On September 9, 2015, the Department of Justice (“DOJ”) issued an internal memorandum regarding individual accountability for corporate wrongdoing. The memo, authored by Deputy Attorney General Sally Quillian Yates, is aimed at leveraging DOJ “resources to identify culpable individuals at all levels in corporate cases.” The memo is the product of a working group of senior DOJ attorneys in response to criticism of the DOJ in the wake of the financial crisis that, despite record-setting fines and even guilty pleas from corporate entities, there was a dearth of prosecutions against individual employees for the crimes committed by their financial institution employers. The memo is the first major policy announcement by Attorney General Loretta Lynch, who took office in April. The memo enumerates six key steps “to strengthen [the DOJ’s] pursuit of individual corporate wrongdoing”:  

  1. To qualify for any cooperation credit, corporations must provide the DOJ all relevant facts relating to the individuals responsible for the misconduct;

  2. Criminal and civil corporate investigations should focus on individuals from the inception of the investigation;

  3. Criminal and civil attorneys handling corporate investigations should be in routine communication with one another;

  4. Absent extraordinary circumstances or approved DOJ policy, the DOJ will not release individuals from civil or criminal liability when resolving a matter with a corporation;

  5. DOJ attorneys should not resolve matters with a corporation without a clear plan to resolve related individual cases; and

  6. Civil attorneys should consistently focus on individuals as well as the company and evaluate whether to bring suit against an individual based on considerations beyond that individual’s ability to pay.    

Because corporations already face significant pressure to identify wrongdoing in order to earn cooperation credit, the extent to which the new policy will impact companies cooperating with DOJ investigations remains to be seen. At a minimum, the new policies may draw out the process of reaching a corporate resolution given that building cases against individuals, who are more likely to go to trial than corporations, often takes significantly longer. Further, the focus on individual prosecutions could have significant financial consequences for corporations with indemnification obligations to current and former employees under investigation.

© 2022 Bracewell LLPNational Law Review, Volume V, Number 271

About this Author

Philip Bezanson, white collar criminal defense, securities, attorney, Bracewell
Managing Partner, Seattle

Philip J. Bezanson's practice focuses on white collar criminal defense, internal investigations, securities enforcement and regulatory matters.

Mr. Bezanson is a member of the Bracewell & Giuliani LLP team that has represented corporate and individual clients in recent high-profile and complex cases, including the Deepwater Horizon explosion, the George Washington Bridge lane closure and General Motors ignition switch investigations, "Pay to Play" cases in New York, New Mexico and Illinois, the stock options backdating cases, and a variety...

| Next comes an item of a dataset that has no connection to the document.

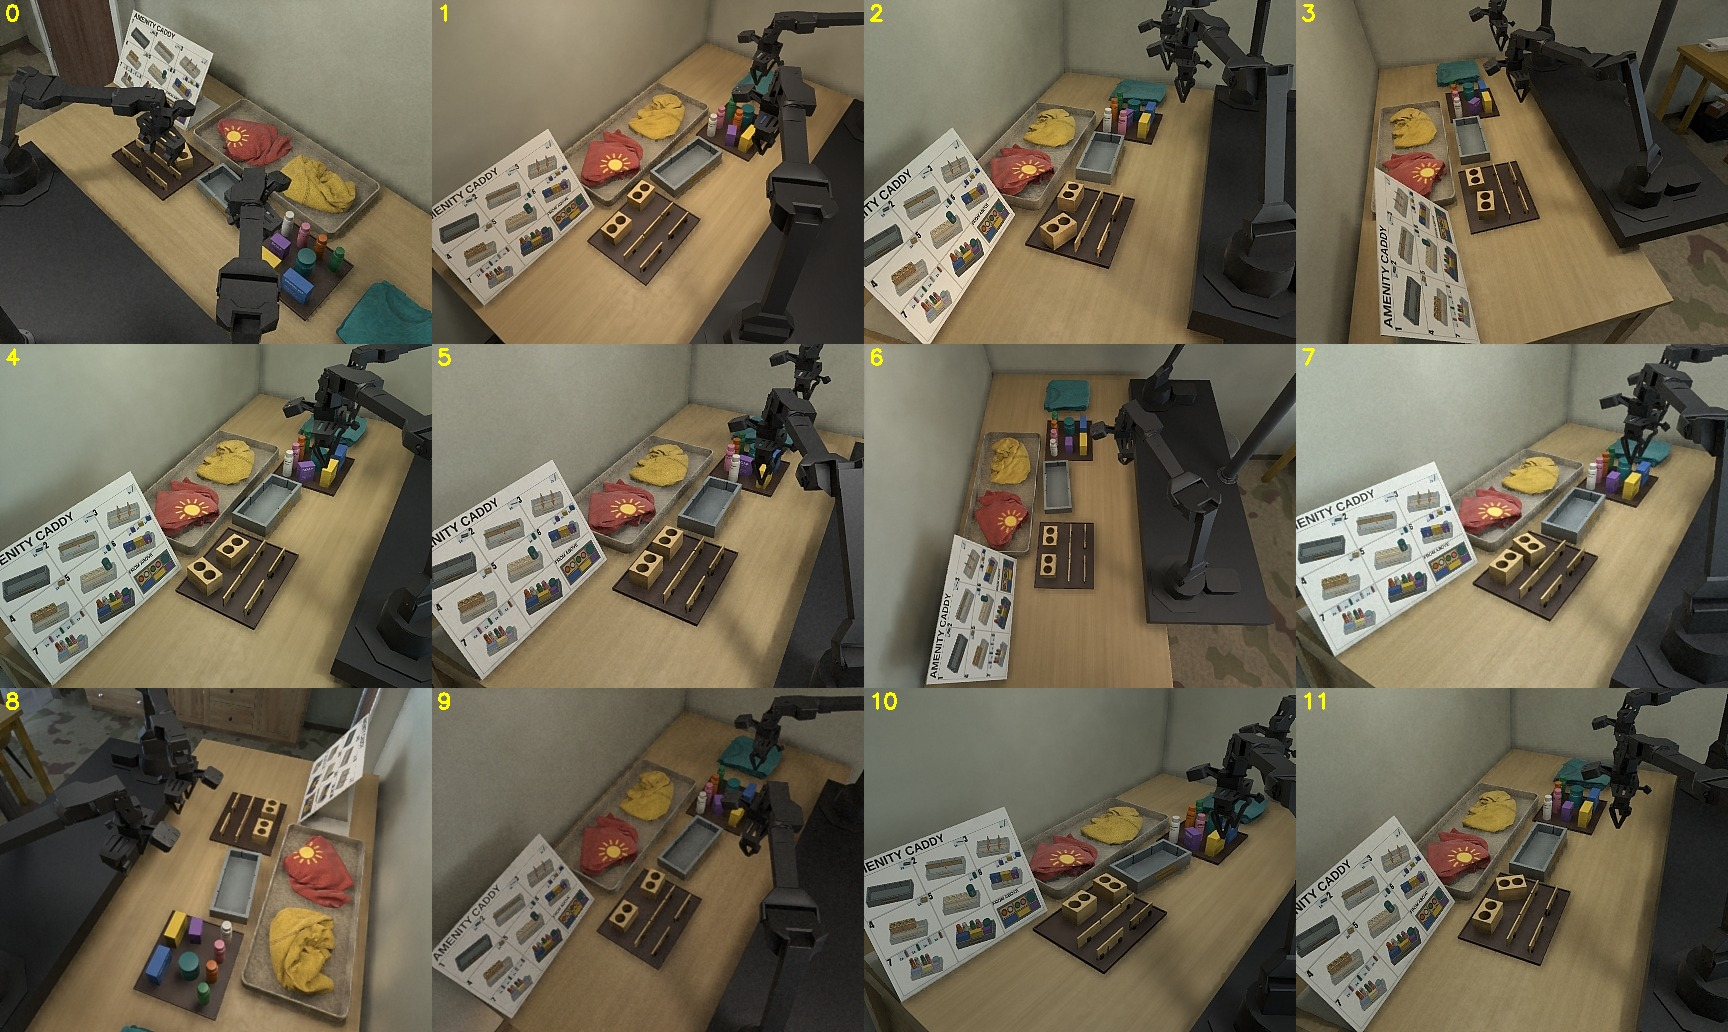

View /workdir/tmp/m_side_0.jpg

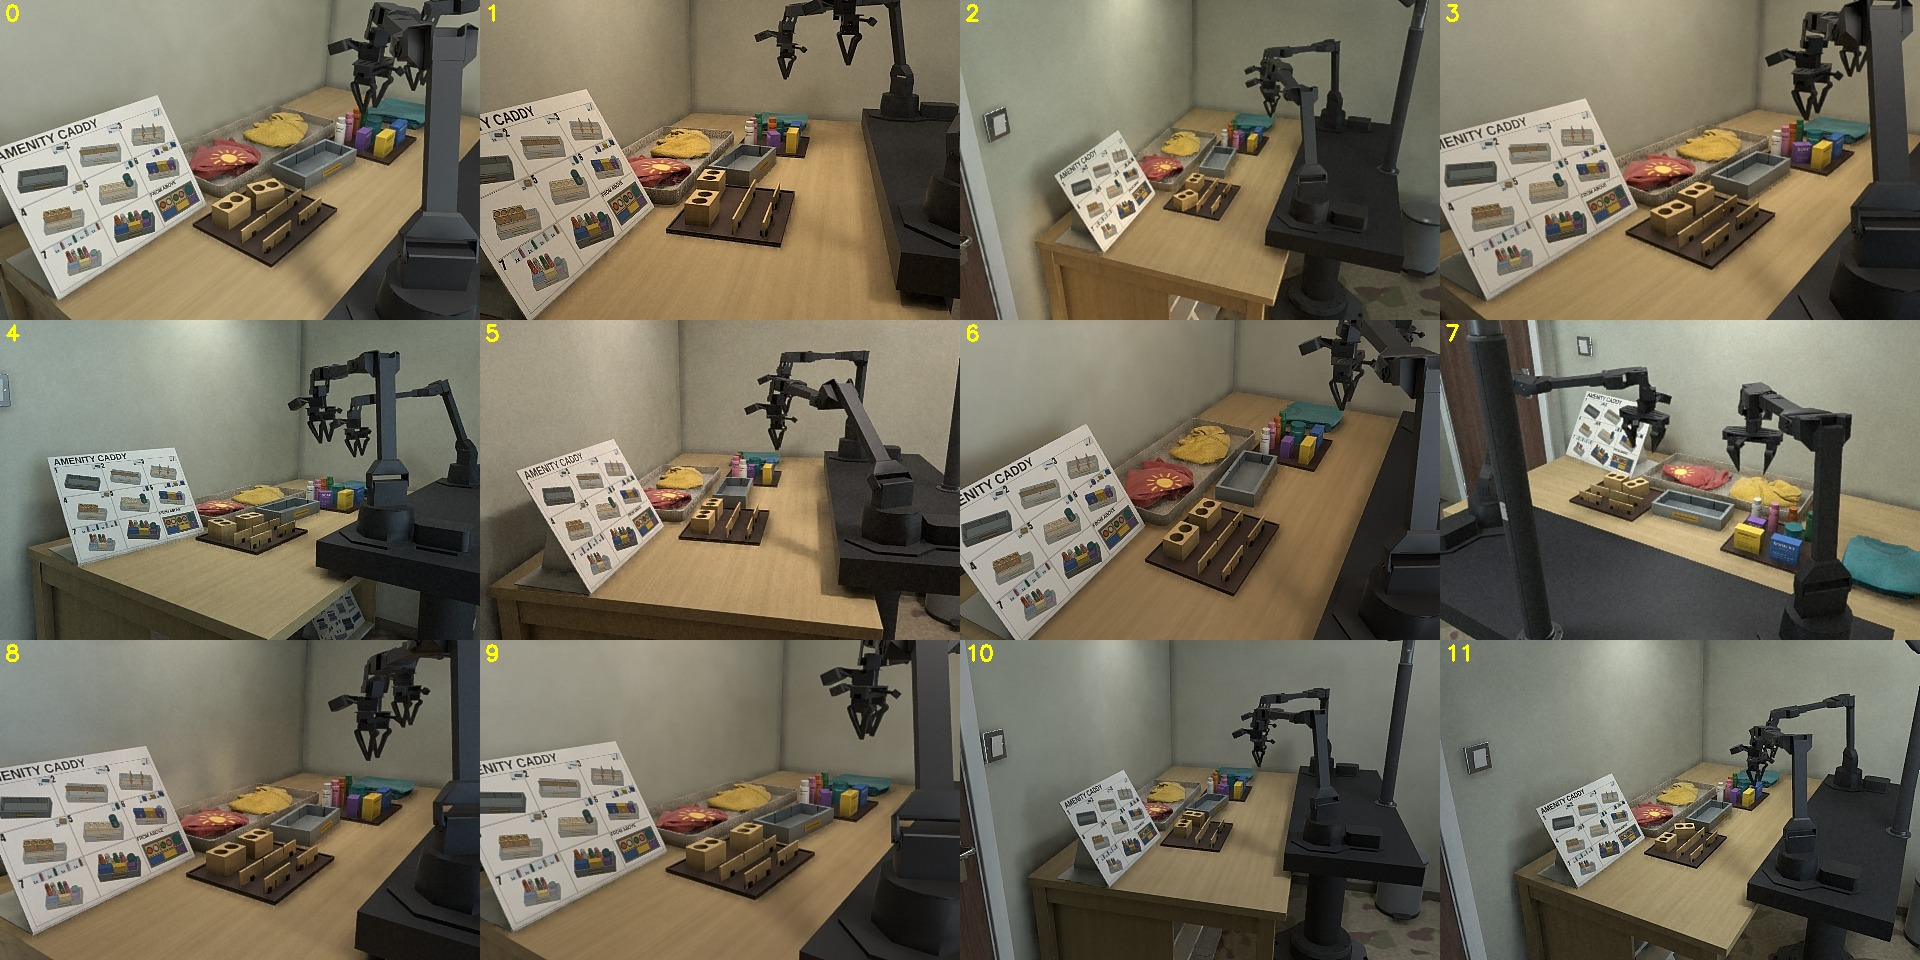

Thomas Kokalas, White Collar Defense, Attorney, Bracewell, law firm

Thomas Kokalas is a partner in Bracewell's New York office, where he is a member of the firm's White Collar Defense, Internal Investigations and Regulatory Enforcement practice group. He represents corporations and individual clients in federal and state white collar criminal and regulatory cases, internal investigations and compliance reviews.

Mr. Kokalas has represented individuals and corporations in investigations and prosecutions by the Department of Justice, the SEC, the Manhattan District Attorney's Office and the New York State Attorney...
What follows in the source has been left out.